Statistical analysis was performed with software (version 188.8.131.52; SPSS, Chicago, Ill). The right and left sides of the groups were compared by using paired t tests. Because the values of the midsagittal measurements in the normal occlusion group did not have a normal distribution when assessed with the Shapiro-Wilks test, the Mann-Whitney U test was used to compare the normal occlusion and the asymmetrical skeletal Class III groups. For the measurement of the pairs, the differences in each parameter between the right and left sides of the normal occlusion subjects were compared with those of the deviated and nondeviated sides of the asymmetry patients with the Mann-Whitney U test.
Table II shows the differences between the asymmetric skeletal Class III and the normal occlusion groups for the linear variables. The posterior part of mandibular body was significantly larger on the nondeviated side than on the deviated side in the asymmetry group. The difference between the 2 sides of the asymmetry group was significantly greater than that of the normal occlusion group for condylar height, ramus height, and posterior part of the mandibular body ( P <0.001, P <0.001, and P = 0.006, respectively).
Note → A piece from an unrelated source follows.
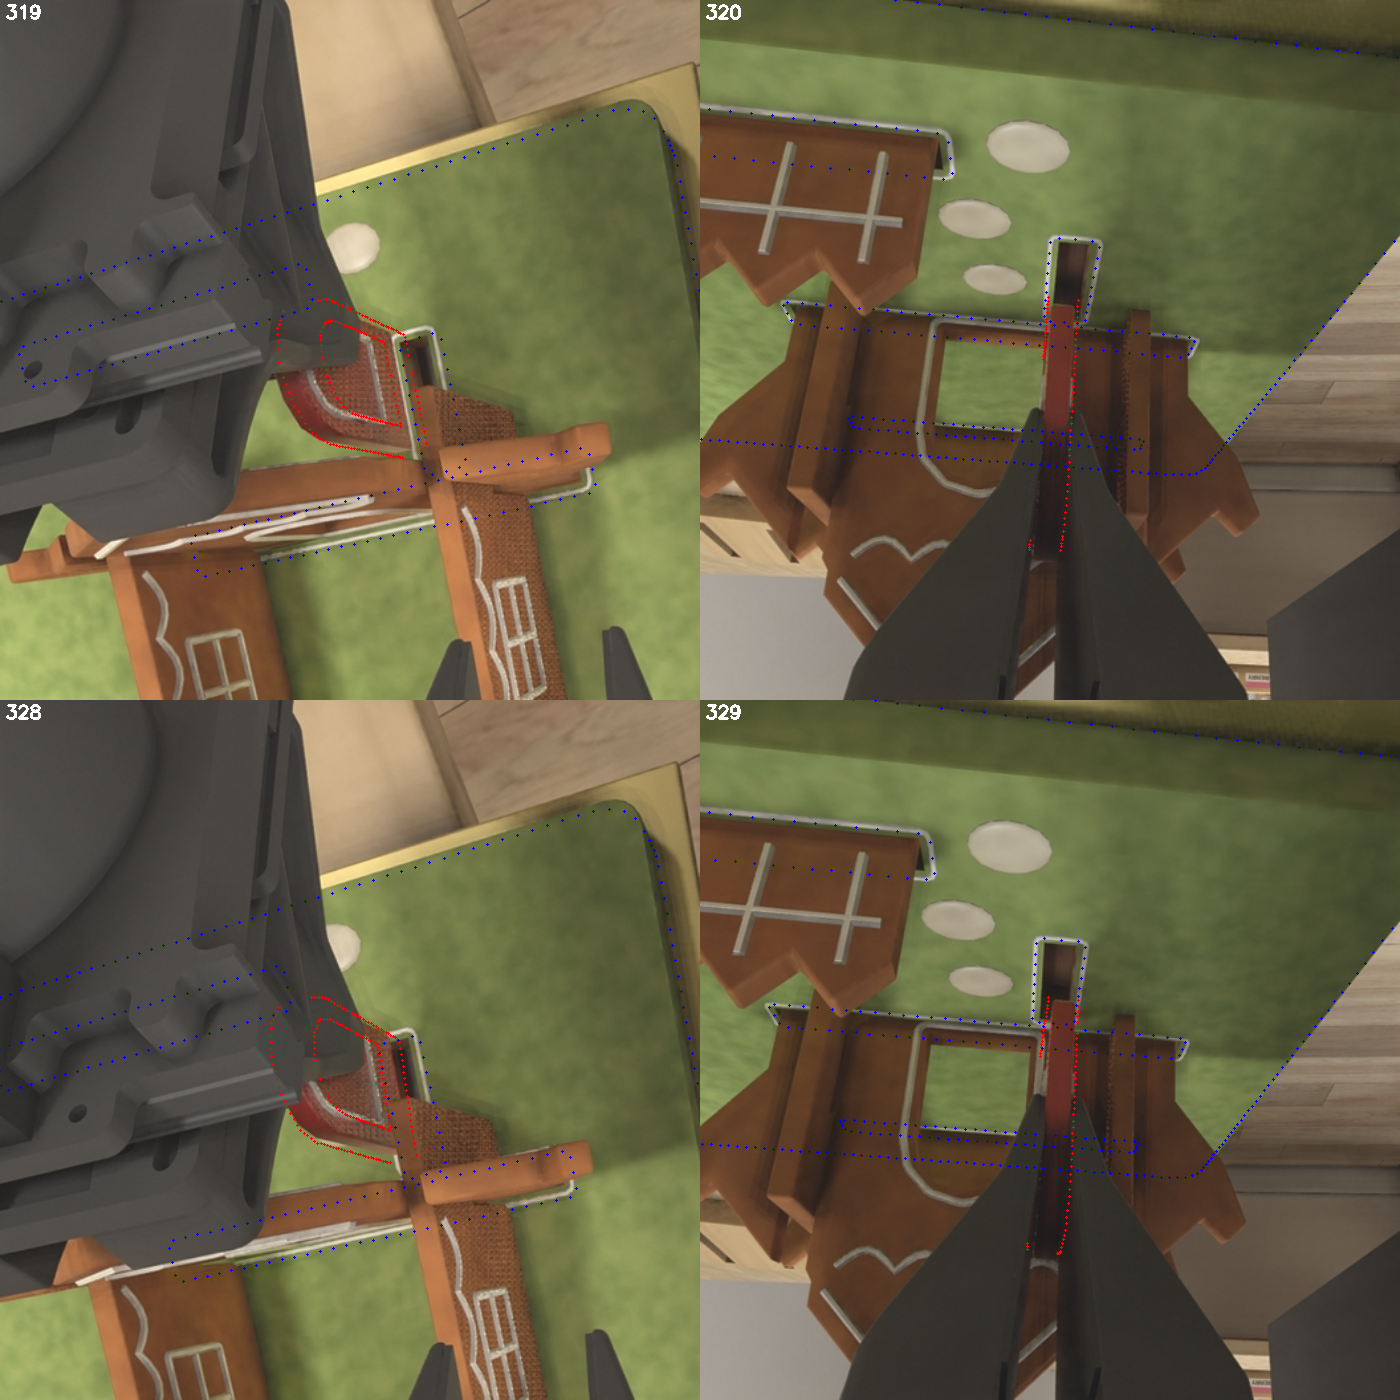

|Variable (mm)||Asymmetric skeletal Class III (n = 28)||Normal occlusion (n = 38)||P value †|
|Deviated side||Nondeviated side||Absolute difference||P value ∗||Left||Right||Absolute difference||P value ∗|
|Mandibular body length||88.87||6.67||89.87||5.81||2.47||1.85||0.09||87.88||5.03||88.09||4.99||1.55||1.09||0.48||0.061|
|Anterior part of mandibular body||14.35||1.96||13.99||2.49||2.05||1.71||0.49||16.84||2.93||16.74||3.4||1.75||1.14||0.78||0.744|
|Posterior part of mandibular body||79.06||7.39||80.56||6.61||3.29||2.17||0.04||75.42||4.94||75.82||5.16||1.84||1.41||0.29||0.006|
|Condylion to midsagittal||51.64||3.02||51.46||3.69||2.90||2.06||0.79||48.22||3.8||48.54||3.43||2.20||1.61||0.56||0.164|
|Gonion to midsagittal||48.47||4.64||47.97||4.75||3.91||3.30||0.62||52.08||3.29||52.82||3.42||2.07||1.50||0.07||0.263|
|Maxillary height||47.63||3.55||48.30||3.75||1.65||1.18||0.08||49.52||3.77||49.75||3.85||1.40||0.96||0.29||0.115 ‡|
|Condylar head width||16.56||2.52||16.94||2.79||2.51||1.79||0.52||17.68||2.10||18.29||2.63||1.60||1.01||0.05||0.059|
Table III presents the comparisons of the angular variables. In the asymmetric Class III group, there was a significant difference only in the mediolateral ramal inclination, with the deviated side showing a significantly greater value ( P <0.001). In the comparison of the 2 groups, there were significant differences in mediolateral ramal inclination and anteroposterior condylar inclination ( P = 0.007 and P = 0.019, respectively). Both variables showed greater differences between the 2 sides of the asymmetry group compared with the normal occlusion group.